Exploring the potential spinal origins of motor phenotypes in ASD mouse models

Autism Spectrum Disorder (ASD) is a neurodevelopmental disease frequently characterized by movement disorders, including stereotyped repetitive hand movements, difficulties with gait, balance, and coordination, and delays in motor learning. Although all motor behaviors rely on the orderly recruitment of neurons within the brainstem and spinal cord, no studies have investigated the potential contributions of spinal neural circuit defects to ASD motor phenotypes. In this pilot project, the investigators will use cell type-restricted genetic manipulations, transcriptomic, circuit, and behavioral assays in mouse models to explore the role of ASD risk genes in the development and function of spinal motor circuits. They will focus on two genes that cause ASD phenotypes or ASD-related motor symptoms when mutated in humans – Chd8 and Mecp2. Both genes encode nuclear proteins that are essential for the regulation of gene expression in mammals and are abundantly expressed in developing spinal neurons. The researchers will assess the function of Chd8 and Mecp2 in establishing the molecular signatures of spinal neuron classes during mouse embryonic development, postnatal stages, and in the mature nervous system. Examination of changes in gene expression and genomic accessibility in mouse models will be explored, using RNA sequencing (RNAseq) and Assay for Transposase-Accessible Chromatin through sequencing (ATACseq).
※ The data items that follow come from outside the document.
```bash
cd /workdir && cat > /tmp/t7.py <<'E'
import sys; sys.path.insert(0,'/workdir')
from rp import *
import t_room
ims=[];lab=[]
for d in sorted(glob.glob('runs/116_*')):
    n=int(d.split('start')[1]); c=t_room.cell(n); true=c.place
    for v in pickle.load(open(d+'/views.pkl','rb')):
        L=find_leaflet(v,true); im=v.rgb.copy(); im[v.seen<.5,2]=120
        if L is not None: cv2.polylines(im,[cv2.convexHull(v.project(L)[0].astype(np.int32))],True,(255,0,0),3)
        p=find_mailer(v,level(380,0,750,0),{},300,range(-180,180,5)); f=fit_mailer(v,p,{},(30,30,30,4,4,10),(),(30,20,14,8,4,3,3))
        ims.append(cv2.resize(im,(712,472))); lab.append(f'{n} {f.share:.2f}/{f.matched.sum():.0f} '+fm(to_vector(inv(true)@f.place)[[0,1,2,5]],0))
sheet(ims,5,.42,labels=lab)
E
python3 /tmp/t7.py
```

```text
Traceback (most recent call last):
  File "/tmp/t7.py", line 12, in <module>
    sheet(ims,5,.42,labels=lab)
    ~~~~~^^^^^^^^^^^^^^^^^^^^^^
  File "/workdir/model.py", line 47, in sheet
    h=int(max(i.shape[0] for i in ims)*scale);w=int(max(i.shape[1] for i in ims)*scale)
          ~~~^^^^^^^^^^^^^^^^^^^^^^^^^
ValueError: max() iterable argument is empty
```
These assays will explore the hypothesis that mutation in ASD-risk genes leads to changes in spinal neuron gene expression and chromatin structure. In parallel, the researchers will investigate the behavioral consequences and changes in the synaptic inputs to spinal motor neurons after deletion of ASD-associated genes in mice. A battery of motor behavioral tests will be performed on early postnatal (e.g. ambulation, surface righting, negative geotaxis, limb suspension, cliff aversion) and in adult animals (e.g. rotarod, grip strength, beam crossing). Quantitative analyses of limb muscle strength during locomotion will also be examined by electromyography (EMG). Circuit-level changes will be investigated by examining the distribution and number of premotor synaptic inputs onto spinal motor neurons. Collectively, these pilot studies seek to provide foundational data to examine the function of ASD-risk genes in the development and function spinal motor circuits.